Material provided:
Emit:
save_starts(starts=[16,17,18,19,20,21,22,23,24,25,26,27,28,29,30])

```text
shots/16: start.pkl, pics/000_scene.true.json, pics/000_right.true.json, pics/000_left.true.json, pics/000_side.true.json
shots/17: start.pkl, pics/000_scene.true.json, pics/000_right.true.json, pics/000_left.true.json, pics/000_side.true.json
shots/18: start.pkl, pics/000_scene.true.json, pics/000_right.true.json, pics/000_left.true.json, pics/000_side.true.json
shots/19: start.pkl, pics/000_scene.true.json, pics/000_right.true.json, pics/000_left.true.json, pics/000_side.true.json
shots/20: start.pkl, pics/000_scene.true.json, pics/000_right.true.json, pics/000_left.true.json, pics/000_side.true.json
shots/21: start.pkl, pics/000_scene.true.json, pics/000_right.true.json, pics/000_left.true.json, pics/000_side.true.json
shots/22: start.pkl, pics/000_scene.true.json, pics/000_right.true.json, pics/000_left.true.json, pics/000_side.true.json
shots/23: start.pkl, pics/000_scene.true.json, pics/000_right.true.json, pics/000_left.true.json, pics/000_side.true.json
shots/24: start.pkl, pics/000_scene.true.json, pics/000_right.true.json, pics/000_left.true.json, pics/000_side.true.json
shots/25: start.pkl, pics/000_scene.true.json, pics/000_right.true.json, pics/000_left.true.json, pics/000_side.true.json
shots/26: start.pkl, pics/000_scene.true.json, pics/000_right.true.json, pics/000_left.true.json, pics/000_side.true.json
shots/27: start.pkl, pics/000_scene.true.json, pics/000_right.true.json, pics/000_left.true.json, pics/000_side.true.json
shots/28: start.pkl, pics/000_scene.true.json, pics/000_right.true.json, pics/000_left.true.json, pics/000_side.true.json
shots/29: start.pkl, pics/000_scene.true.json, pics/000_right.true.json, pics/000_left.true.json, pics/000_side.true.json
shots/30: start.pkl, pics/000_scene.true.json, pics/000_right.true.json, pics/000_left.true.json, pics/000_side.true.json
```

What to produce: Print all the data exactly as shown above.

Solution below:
Emit:
save_starts(starts=[16,17,18,19,20,21,22,23,24,25,26,27,28,29,30])

```text
shots/16: start.pkl, pics/000_scene.true.json, pics/000_right.true.json, pics/000_left.true.json, pics/000_side.true.json
shots/17: start.pkl, pics/000_scene.true.json, pics/000_right.true.json, pics/000_left.true.json, pics/000_side.true.json
shots/18: start.pkl, pics/000_scene.true.json, pics/000_right.true.json, pics/000_left.true.json, pics/000_side.true.json
shots/19: start.pkl, pics/000_scene.true.json, pics/000_right.true.json, pics/000_left.true.json, pics/000_side.true.json
shots/20: start.pkl, pics/000_scene.true.json, pics/000_right.true.json, pics/000_left.true.json, pics/000_side.true.json
shots/21: start.pkl, pics/000_scene.true.json, pics/000_right.true.json, pics/000_left.true.json, pics/000_side.true.json
shots/22: start.pkl, pics/000_scene.true.json, pics/000_right.true.json, pics/000_left.true.json, pics/000_side.true.json
shots/23: start.pkl, pics/000_scene.true.json, pics/000_right.true.json, pics/000_left.true.json, pics/000_side.true.json
shots/24: start.pkl, pics/000_scene.true.json, pics/000_right.true.json, pics/000_left.true.json, pics/000_side.true.json
shots/25: start.pkl, pics/000_scene.true.json, pics/000_right.true.json, pics/000_left.true.json, pics/000_side.true.json
shots/26: start.pkl, pics/000_scene.true.json, pics/000_right.true.json, pics/000_left.true.json, pics/000_side.true.json
shots/27: start.pkl, pics/000_scene.true.json, pics/000_right.true.json, pics/000_left.true.json, pics/000_side.true.json
shots/28: start.pkl, pics/000_scene.true.json, pics/000_right.true.json, pics/000_left.true.json, pics/000_side.true.json
shots/29: start.pkl, pics/000_scene.true.json, pics/000_right.true.json, pics/000_left.true.json, pics/000_side.true.json
shots/30: start.pkl, pics/000_scene.true.json, pics/000_right.true.json, pics/000_left.true.json, pics/000_side.true.json
```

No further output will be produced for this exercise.